As Upstone suggests, some of these works certainly seem to be the direct precursors to the Camden Town series: The Siesta (1903–04) and The Yellow Sleeve: La Chiozzotta (1903–04) show his models reclining in the bed, albeit fully clothed; A Marengo (1903–04) and Les Vénitiennes (1903–04) show two models in conversation on a bed, albeit both female. Though it is only a small step to the Camden Town Nudes – and the characteristic scene of the naked female and clothed male on a bed together – the exhibition in fact leaves a number of questions unanswered. Why, for example, did Sickert first use then abandon the stunning colour effects that are such a common theme of his Venetian work? Why did Sickert paint few actual nudes in Venice, and take little interest in such genre scenes there? And why, if he was still so in thrall to Whistler, did he then revert to the ‘literary’ in painting Camden Town scenes? In some ways the show is part of a strange aspect in Sickert scholarship, that of seeing certain of his works only for the sake of what they might anticipate or prefigure.11 Given the quality of the works on display here – and given the quality of the exhibition as a whole – it is perhaps more interesting to look at these works as fascinating in their own right.
References
1. Letter from Sickert to Nan Hudson, quoted in Robert Upstone, Sickert in Venice, London, 2009, p. 9.

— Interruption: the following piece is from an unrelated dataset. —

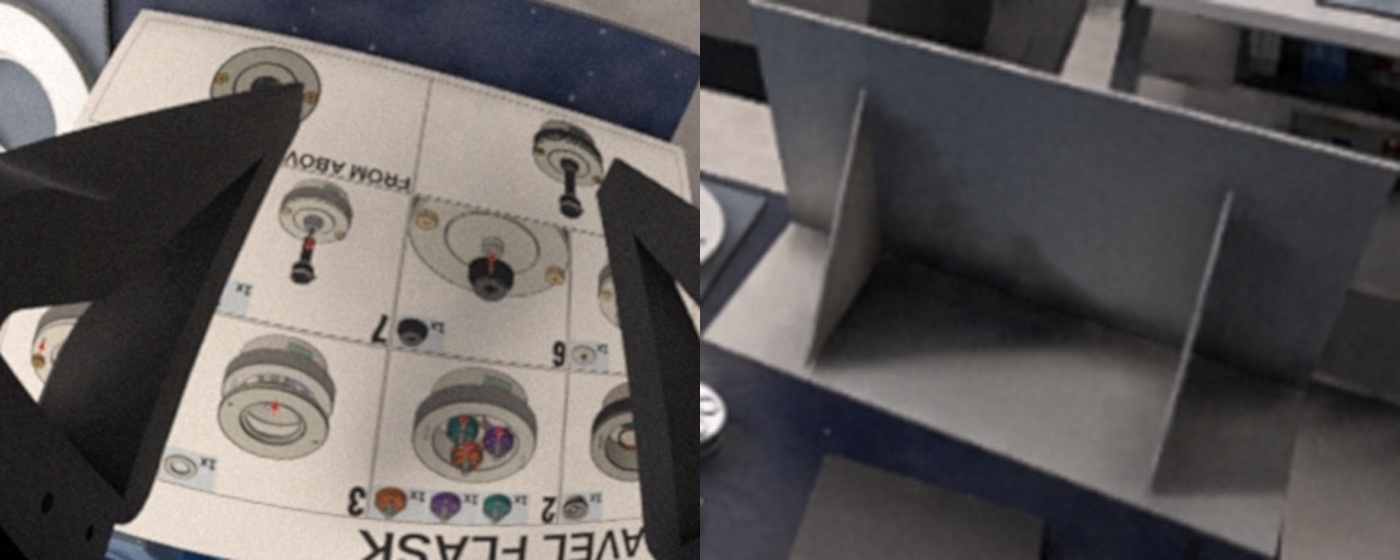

2. ‘Modern Painters, The Camden Town Group’, Tate Britain, London, 13 February - 5 May 2008
3. Sickert also made a trip in 1894 during which he produced no paintings or drawings.
4. Ian Dejardin, in Robert Upstone, Sickert in Venice, London, 2009, p. 7.
5. Robert Upstone, Sickert in Venice, London, 2009, p. 37.
6. Letter from Sickert to Constanzia Hulton, quoted in Ibid., p. 14.
7. Ibid., p. 20.
8. Ibid., p. 61.
9. Walter Sickert, ‘A Critical Calendar’, March 1912, in Anna Greutzner Robins, Walter Sickert; The Complete Writings on Art, Oxford, 2000, p. 300.
10. Robert Upstone, Sickert in Venice, London, 2009, p. 51.
11. See especially the argument that Sickert’s late work prefigures pop art, first made by Richard Morphet, ‘The Modernity of Late Sickert’, Studio International, Vol. 190, July/August 1975 and recently rehearsed by Rebecca Daniels, ‘Press Art: The Late Oeuvre of Walter Richard Sickert’, Apollo, October 2002.